Tracking by the Brennan Center for Justice, which supports passing election legislation, found as of late last year that 19 state legislatures had passed 34 laws restricting access to voting in the wake of the 2020 presidential election, which former President Trump has falsely claimed was “stolen.” That includes states that have at least one Democratic senator, such as Arizona and Georgia. Democratic governors in Michigan, Pennsylvania and Wisconsin vetoed attempts to change voting rules.
Democrats are defending seats in several of those battlegrounds in 2022, including Arizona and Georgia, where Sens. Mark Kelly and Raphael Warnock, respectively, are on the ballot.
“The entire purpose of all the voter suppression bills … is to keep people who likely vote Democratic from being able to vote, so the upshot of that would be there are fewer Democrats who would be elected,” said Sen. Mazie Hirono (D-Hawaii).
“That is the whole point of what the Republicans are doing … so there is of course a potential that we will lose both the House and the Senate,” Hirono added.
Democrats won their first trifecta in a decade when they took back the Senate and White House earlier this year, paired with a House majority they won in 2018. But Republicans are feeling bullish about their chances of winning the House given Biden’s approval ratings.
The Senate battlegroup is tighter, given the current 50-50 split of the chamber. That means either party needs a net gain of just one seat to take control, putting the onus on the importance of each battleground race.
Democrats also worry not passing voting rights legislation or other major priorities could hurt them in 2022 if it depresses turnout from their base.

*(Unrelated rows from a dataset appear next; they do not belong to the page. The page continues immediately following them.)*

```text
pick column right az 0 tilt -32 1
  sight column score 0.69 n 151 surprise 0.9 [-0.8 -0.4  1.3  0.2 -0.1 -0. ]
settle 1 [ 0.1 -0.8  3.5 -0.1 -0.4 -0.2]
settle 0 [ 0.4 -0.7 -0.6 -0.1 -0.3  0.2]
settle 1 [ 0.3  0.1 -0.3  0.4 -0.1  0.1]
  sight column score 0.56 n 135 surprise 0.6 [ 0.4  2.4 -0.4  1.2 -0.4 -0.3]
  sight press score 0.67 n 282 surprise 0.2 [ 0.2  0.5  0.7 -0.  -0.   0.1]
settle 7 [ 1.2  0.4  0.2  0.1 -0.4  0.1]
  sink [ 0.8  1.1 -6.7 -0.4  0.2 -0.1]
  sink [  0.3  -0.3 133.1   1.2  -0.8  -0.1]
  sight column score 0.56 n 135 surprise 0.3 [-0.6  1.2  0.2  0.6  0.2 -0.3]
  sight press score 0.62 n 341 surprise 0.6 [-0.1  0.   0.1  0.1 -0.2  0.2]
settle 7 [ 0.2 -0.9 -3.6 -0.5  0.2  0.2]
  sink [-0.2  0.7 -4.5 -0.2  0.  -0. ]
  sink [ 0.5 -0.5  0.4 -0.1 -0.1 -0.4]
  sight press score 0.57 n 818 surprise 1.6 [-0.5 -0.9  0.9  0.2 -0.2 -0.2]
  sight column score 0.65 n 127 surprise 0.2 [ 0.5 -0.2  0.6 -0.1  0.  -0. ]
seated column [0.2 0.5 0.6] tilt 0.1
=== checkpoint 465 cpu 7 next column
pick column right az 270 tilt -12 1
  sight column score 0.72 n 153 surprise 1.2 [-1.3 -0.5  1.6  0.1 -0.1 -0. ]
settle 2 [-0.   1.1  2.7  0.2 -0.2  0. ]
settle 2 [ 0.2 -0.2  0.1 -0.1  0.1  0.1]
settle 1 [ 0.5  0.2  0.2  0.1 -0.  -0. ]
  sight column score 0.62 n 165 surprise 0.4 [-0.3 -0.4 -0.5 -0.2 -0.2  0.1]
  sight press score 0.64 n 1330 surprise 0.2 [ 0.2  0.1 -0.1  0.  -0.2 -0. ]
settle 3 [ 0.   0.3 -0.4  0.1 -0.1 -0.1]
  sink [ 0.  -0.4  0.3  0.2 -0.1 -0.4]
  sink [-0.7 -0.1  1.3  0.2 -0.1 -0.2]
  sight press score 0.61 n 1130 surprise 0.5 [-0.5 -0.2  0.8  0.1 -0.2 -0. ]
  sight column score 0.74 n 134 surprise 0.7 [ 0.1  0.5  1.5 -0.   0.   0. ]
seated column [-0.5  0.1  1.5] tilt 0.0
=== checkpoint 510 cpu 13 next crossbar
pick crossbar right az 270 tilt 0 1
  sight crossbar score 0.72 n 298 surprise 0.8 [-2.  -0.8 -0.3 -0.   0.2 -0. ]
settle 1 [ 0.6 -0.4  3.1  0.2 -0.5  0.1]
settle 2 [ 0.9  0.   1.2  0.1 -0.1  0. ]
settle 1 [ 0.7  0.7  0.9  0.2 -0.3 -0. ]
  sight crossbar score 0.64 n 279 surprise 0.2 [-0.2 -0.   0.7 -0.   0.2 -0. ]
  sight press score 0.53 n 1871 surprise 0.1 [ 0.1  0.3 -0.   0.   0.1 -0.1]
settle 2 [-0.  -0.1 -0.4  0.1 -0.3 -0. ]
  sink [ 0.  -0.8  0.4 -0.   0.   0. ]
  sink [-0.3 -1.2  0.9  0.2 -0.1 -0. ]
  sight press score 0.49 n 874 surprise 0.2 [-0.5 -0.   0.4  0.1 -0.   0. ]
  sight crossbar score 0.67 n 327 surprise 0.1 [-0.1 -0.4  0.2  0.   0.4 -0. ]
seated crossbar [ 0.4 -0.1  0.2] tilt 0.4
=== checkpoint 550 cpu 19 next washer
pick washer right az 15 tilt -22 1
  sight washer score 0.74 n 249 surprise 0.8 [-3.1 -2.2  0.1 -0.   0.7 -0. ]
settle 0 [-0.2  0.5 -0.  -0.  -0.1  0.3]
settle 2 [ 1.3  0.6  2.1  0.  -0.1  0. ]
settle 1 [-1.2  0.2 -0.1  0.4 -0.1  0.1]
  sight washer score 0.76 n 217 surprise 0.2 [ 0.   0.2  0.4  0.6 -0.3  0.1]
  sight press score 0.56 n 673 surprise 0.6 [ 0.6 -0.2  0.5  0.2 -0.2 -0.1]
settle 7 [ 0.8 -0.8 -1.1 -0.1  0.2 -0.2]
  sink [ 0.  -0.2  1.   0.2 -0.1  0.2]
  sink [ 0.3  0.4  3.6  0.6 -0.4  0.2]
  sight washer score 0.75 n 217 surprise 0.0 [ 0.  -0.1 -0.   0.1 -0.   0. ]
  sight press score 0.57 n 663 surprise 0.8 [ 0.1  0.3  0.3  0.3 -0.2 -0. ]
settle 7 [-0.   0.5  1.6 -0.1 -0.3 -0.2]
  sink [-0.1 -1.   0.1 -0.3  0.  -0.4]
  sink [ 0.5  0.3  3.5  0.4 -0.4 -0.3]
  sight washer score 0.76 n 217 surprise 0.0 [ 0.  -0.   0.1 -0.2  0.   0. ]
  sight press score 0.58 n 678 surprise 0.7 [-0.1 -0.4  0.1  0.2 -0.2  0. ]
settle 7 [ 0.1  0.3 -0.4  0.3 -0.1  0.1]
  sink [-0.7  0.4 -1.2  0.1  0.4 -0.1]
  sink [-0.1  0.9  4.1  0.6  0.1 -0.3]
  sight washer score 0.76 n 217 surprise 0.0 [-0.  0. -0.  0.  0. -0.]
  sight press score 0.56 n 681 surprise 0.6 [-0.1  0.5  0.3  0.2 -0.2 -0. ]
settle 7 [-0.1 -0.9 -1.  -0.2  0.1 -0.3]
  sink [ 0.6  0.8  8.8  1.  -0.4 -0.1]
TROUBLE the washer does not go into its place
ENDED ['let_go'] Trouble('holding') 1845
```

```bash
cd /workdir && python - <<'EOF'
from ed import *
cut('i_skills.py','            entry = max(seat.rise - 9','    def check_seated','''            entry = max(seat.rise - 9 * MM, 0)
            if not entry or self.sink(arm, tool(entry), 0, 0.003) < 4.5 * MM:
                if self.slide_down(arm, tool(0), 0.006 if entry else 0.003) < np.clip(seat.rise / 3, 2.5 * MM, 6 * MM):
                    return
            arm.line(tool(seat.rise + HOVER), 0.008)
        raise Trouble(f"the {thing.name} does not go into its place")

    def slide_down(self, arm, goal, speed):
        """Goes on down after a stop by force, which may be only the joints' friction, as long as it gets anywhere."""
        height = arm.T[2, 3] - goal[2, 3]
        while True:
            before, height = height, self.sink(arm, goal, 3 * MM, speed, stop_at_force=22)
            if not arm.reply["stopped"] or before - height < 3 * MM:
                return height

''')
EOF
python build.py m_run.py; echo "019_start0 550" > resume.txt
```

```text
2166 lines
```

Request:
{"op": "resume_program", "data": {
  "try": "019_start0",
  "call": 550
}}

Republicans have dismissed Democratic fears that the new state laws will make it harder to vote. Senate Minority Leader Mitch McConnell (R-Ky.), speaking from the Senate floor, argued that Democrats were trying to “justify [a] top-down election takeover.”
“The Democratic leader is using fake hysteria, fake hysteria about 2021 state laws to justify a power grab he began floating actually back in 2019, and an election takeover that was first drafted in 2019,” McConnell said from the Senate floor.
Schumer fired back at McConnell during a press conference on Tuesday, saying that “our argument is what they’re doing now is going to make 2022 a very unfair election.”
“The policies they have put forward have one purpose, one purpose only: making it harder for younger, poorer, nonwhite and typically Democratic voters to access the ballot. To give Republicans a partisan advantage at the polls by making it harder for Democratic voters to vote,” Schumer added during a Senate floor speech.
Democrats view passing voting and election legislation as crucial to American democracy as Trump’s claim that there was widespread election fraud — a claim dismissed by election experts, the courts and his attorney general William Barr — has taken root with parts of the party.
They haven’t yet landed on a filibuster reform proposal as around-the-clock negotiations continue amongst the caucus. One option includes moving to a talking filibuster, where opponents could delay the bill for as long as they could hold the floor, but legislation would ultimately be able to pass with a simple majority. They are also mulling a carveout that would exempt voting rights legislation from needing 60 votes.
Democrats are also discussing smaller changes including shifting from needing 60 votes to break a filibuster to needing 41 votes to sustain it or getting rid of the 60-vote hurdle currently required for starting debate while keeping it in place for ending debate.
But Manchin and Sinema haven’t been moved. Manchin, asked about public pressure he’s getting from Schumer, noted that he understood where the Democratic leader was coming from and “this is a tough game.”
“Chuck has tried to be as fair as he could this whole year … We did some great things,” Manchin said. “Right now they’re coming down to crunch time and I understand … the position they’re in and what they’re doing, but I think I’ve been very clear where I am, you know, so I hope they respect that too.”